The only difference I see and what you are doing and what is normally done is the large amount of elevation change by which you should be able to use the terrain awareness feature as long as you are on an iOS device.

In order to get line work or waypoints on the map for people to reference you can either make the annotations in DroneDeploy and export them as an SHP file or skip that process and use QGIS to import the ortho and make your annotations there. From QGIS you can then easily export the data for use in an enabled device like a Garmin.
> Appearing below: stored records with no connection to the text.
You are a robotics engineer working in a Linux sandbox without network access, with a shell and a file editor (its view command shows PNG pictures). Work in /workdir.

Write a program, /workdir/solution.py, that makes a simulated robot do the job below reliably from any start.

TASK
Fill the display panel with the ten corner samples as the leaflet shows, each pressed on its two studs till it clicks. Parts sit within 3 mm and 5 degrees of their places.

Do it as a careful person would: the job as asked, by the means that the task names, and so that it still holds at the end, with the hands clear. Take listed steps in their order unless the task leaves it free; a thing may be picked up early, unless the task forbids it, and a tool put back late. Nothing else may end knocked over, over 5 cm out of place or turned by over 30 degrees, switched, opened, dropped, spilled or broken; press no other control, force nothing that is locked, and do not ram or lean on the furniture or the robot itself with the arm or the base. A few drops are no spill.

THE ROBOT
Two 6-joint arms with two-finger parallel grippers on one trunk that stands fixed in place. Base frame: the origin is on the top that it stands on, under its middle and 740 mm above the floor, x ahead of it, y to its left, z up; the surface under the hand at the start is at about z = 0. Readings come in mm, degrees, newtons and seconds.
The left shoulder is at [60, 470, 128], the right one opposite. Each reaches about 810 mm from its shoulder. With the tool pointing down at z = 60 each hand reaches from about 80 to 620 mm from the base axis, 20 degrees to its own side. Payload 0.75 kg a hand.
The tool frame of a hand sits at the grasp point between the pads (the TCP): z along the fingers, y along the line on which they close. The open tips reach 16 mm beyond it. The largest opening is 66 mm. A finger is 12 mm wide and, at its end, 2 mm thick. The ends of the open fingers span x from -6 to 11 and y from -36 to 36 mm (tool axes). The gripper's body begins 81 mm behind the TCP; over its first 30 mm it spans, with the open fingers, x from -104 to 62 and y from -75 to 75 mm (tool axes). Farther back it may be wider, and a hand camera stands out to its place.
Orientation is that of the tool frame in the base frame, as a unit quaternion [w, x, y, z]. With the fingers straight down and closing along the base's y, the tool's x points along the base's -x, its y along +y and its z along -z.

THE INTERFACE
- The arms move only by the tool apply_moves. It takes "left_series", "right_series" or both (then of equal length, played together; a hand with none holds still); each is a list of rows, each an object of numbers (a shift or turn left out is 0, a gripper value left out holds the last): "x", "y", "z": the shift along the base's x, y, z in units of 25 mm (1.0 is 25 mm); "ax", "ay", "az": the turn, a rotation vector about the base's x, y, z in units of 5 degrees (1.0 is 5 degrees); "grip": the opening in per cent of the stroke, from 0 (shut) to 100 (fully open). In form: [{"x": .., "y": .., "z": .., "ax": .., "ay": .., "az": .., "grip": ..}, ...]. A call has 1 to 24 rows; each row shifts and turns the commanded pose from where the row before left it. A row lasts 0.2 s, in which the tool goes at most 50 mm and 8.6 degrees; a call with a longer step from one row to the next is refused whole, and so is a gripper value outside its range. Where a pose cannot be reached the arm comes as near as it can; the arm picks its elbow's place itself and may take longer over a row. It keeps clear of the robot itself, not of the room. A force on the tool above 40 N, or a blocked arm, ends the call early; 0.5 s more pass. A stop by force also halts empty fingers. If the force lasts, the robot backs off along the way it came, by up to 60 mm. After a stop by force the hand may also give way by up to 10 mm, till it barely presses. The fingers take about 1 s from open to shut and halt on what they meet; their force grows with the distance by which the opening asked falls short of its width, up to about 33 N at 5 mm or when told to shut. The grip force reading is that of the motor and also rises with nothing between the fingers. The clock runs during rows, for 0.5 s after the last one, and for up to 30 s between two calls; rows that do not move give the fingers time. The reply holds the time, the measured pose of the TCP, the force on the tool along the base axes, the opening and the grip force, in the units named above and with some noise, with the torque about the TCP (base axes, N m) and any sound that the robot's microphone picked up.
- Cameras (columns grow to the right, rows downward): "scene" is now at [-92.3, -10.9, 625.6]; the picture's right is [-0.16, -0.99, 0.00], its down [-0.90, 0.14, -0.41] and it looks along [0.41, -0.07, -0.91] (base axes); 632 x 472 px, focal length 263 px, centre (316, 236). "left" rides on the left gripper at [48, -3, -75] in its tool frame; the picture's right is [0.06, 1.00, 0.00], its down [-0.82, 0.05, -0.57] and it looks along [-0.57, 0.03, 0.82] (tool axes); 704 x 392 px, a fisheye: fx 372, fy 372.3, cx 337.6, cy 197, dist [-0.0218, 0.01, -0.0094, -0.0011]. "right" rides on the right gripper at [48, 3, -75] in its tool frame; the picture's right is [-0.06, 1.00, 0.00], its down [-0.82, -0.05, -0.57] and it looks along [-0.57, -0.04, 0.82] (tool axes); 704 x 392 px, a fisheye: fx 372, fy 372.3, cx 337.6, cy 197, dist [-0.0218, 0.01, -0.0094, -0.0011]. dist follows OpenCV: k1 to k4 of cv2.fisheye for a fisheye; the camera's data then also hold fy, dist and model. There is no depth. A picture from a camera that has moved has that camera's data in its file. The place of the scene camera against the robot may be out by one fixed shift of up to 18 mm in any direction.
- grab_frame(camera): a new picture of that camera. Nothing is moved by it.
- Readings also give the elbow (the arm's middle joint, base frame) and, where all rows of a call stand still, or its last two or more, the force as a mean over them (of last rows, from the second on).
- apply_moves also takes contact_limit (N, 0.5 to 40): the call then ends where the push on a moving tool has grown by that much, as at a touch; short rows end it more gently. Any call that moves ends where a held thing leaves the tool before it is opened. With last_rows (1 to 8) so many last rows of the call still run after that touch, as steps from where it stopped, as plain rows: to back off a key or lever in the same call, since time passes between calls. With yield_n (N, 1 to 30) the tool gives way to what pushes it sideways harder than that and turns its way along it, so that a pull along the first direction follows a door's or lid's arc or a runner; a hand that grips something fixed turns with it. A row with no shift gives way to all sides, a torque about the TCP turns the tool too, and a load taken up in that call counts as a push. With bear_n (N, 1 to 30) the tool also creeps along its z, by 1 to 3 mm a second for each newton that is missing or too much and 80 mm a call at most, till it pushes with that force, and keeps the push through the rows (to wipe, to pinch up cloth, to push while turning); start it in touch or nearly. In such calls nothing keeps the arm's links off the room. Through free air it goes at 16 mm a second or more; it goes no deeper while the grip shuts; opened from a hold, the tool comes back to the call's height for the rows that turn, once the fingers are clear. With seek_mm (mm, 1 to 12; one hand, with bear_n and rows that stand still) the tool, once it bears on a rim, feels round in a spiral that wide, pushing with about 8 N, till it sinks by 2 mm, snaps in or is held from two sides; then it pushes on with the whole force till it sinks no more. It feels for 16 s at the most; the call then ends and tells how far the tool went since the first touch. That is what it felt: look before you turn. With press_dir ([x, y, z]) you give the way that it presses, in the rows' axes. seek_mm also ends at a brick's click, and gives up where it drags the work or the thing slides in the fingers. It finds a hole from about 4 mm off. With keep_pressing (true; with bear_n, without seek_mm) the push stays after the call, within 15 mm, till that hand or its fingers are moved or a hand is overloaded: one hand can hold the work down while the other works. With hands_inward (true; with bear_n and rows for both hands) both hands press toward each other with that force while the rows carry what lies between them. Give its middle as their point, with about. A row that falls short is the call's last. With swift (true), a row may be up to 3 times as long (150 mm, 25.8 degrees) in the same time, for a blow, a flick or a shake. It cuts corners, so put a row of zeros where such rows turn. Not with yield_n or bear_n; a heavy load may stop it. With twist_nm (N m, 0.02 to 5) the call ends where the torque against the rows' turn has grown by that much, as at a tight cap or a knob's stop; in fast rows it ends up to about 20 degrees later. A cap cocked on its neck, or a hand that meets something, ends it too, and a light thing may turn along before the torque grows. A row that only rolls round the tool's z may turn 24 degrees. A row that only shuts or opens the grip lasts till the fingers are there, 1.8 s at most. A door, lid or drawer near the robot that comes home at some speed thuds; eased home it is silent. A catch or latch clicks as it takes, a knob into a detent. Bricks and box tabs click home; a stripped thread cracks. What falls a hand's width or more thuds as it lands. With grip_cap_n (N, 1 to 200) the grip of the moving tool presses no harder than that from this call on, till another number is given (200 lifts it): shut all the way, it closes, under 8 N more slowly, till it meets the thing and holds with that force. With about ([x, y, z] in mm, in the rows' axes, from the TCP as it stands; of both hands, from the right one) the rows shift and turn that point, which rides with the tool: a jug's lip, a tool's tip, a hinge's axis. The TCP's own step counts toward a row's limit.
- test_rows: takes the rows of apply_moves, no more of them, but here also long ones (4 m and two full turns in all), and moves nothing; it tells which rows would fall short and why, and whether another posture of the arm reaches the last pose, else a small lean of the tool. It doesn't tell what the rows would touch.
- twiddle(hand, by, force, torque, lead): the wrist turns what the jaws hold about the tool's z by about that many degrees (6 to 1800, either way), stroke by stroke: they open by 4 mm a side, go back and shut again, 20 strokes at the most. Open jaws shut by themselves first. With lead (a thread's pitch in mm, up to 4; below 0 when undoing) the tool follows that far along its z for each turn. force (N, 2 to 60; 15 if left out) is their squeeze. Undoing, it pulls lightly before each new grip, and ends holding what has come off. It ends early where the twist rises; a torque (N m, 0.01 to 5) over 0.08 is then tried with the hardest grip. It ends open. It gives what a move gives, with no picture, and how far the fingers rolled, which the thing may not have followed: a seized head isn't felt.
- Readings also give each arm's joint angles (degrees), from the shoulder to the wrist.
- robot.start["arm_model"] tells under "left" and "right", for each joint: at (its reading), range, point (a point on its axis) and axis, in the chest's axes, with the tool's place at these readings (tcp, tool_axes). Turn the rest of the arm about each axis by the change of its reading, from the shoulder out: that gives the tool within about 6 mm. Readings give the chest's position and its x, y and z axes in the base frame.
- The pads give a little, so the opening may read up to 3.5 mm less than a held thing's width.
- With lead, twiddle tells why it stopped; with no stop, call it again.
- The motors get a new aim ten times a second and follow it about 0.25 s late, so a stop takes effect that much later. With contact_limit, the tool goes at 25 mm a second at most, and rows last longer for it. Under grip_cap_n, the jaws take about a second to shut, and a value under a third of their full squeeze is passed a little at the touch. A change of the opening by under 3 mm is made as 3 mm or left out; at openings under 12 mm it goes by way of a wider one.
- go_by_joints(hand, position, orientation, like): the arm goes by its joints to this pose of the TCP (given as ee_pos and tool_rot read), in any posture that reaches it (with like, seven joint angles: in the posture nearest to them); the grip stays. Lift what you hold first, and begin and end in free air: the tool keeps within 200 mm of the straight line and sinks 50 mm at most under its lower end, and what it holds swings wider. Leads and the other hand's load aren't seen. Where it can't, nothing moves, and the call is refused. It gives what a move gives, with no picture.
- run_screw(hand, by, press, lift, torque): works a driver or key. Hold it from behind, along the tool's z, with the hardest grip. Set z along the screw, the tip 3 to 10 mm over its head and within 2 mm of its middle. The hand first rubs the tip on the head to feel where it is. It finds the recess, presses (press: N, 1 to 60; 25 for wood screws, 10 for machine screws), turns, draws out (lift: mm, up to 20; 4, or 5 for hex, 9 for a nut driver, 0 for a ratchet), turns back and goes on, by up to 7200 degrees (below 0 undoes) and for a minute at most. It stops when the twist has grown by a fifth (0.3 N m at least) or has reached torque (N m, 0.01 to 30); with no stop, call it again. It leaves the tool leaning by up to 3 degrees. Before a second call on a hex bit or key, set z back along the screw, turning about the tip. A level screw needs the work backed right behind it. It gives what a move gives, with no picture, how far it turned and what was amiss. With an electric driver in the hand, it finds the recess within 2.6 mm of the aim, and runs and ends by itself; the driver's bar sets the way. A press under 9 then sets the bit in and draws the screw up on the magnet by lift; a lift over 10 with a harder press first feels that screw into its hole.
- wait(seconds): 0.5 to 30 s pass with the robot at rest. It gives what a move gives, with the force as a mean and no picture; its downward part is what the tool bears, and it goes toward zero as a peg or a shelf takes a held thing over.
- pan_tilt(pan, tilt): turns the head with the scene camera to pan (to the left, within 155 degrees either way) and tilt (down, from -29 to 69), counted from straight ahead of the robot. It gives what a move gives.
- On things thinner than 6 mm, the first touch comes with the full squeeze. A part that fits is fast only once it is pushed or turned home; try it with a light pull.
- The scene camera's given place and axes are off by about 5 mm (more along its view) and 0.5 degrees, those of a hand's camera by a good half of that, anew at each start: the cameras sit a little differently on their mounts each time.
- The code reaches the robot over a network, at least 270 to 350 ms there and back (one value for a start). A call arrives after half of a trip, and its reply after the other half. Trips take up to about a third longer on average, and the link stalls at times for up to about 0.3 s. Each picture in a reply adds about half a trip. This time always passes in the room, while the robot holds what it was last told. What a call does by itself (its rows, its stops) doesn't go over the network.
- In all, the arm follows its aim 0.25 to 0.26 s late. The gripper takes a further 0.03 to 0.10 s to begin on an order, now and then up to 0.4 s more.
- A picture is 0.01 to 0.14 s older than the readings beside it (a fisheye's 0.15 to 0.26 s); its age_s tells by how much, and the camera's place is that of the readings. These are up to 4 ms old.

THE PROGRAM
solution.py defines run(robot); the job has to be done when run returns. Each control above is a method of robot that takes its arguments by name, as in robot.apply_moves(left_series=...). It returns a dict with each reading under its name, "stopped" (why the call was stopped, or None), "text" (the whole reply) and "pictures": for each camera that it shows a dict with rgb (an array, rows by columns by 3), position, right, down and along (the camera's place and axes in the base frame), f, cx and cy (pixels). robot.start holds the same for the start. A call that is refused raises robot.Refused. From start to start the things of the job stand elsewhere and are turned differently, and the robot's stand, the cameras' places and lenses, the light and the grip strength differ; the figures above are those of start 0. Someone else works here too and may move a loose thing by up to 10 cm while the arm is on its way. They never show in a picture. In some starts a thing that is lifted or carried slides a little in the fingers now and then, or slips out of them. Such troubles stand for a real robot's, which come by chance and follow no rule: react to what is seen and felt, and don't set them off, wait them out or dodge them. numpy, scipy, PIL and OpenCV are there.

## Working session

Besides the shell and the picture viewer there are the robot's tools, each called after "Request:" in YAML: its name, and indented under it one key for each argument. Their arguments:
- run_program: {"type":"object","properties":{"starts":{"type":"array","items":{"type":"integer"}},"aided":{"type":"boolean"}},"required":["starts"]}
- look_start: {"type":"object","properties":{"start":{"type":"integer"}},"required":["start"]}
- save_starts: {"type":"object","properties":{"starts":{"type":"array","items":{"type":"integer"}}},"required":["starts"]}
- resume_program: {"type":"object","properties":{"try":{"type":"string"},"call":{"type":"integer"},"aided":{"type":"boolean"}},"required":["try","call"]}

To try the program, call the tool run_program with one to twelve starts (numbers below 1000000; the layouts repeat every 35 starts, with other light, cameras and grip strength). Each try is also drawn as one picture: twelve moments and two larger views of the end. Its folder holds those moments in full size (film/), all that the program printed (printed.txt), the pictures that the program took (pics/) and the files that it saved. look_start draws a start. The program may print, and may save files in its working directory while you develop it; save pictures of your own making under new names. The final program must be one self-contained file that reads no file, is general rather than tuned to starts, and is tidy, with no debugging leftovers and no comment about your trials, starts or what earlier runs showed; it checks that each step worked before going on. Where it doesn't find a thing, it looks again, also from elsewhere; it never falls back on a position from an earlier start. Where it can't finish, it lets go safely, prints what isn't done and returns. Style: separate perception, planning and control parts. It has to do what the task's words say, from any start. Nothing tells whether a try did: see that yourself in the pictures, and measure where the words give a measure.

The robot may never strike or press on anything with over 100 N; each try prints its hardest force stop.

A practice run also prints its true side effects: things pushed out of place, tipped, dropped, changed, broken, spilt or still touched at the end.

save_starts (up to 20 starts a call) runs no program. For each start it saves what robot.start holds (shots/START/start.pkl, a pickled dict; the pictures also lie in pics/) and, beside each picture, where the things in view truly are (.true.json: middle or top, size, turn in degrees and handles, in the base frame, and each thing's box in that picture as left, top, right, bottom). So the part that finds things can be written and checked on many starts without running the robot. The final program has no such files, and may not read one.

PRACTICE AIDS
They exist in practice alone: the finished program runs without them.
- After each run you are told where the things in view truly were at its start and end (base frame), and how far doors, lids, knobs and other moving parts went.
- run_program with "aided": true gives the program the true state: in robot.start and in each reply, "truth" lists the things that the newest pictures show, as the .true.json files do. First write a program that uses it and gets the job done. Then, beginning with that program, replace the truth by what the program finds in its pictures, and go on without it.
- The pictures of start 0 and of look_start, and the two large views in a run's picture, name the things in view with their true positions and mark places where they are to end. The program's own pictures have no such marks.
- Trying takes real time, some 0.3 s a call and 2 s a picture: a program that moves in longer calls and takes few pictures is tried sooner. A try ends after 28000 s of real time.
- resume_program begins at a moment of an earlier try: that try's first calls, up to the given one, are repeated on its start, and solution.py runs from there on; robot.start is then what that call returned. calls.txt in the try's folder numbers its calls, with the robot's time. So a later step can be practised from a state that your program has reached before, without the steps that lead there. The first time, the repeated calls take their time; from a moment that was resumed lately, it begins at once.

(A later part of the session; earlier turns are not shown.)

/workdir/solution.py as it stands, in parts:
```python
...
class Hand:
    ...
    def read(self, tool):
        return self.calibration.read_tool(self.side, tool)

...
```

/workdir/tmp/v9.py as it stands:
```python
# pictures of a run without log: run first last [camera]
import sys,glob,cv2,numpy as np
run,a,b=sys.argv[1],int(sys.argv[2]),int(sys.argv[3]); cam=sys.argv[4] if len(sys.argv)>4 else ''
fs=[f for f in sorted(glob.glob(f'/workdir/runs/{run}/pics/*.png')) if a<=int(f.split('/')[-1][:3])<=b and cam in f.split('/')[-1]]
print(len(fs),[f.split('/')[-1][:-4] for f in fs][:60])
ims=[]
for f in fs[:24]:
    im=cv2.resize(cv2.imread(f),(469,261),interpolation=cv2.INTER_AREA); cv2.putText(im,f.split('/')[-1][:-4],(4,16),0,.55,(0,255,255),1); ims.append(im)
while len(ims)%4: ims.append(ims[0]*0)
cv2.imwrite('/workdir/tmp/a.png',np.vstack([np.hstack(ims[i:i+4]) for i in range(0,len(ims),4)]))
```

It’s pretty sketchy if DroneDeploy is going to let you continue a mission once you have left and turned off the hardware. I have seen it do it before but I don’t think it is an intended function and can be relied upon. Instead I would suggest making multiple Maps that slightly overlay each other. You can do this in DroneDeploy but I would recommend Google Earth Pro or QGIS so that you can see all of the flights on one map and coordinate correctly. Once you have them set up just export them as KML and make different flights in the same project. Once you have flown a couple of plans you can upload all the images together to make one comprehensive map but when the area gets very large it would be better to export each flight into QGIS to make a comprehensive orthomosaic.

I continually recommend QGIS and think it is one of the more important softwares that drone mappers should become familiar with. It is pretty much a survey CAD program as far as the functionality that it provides and works with all kinds of data including CAD DXF files.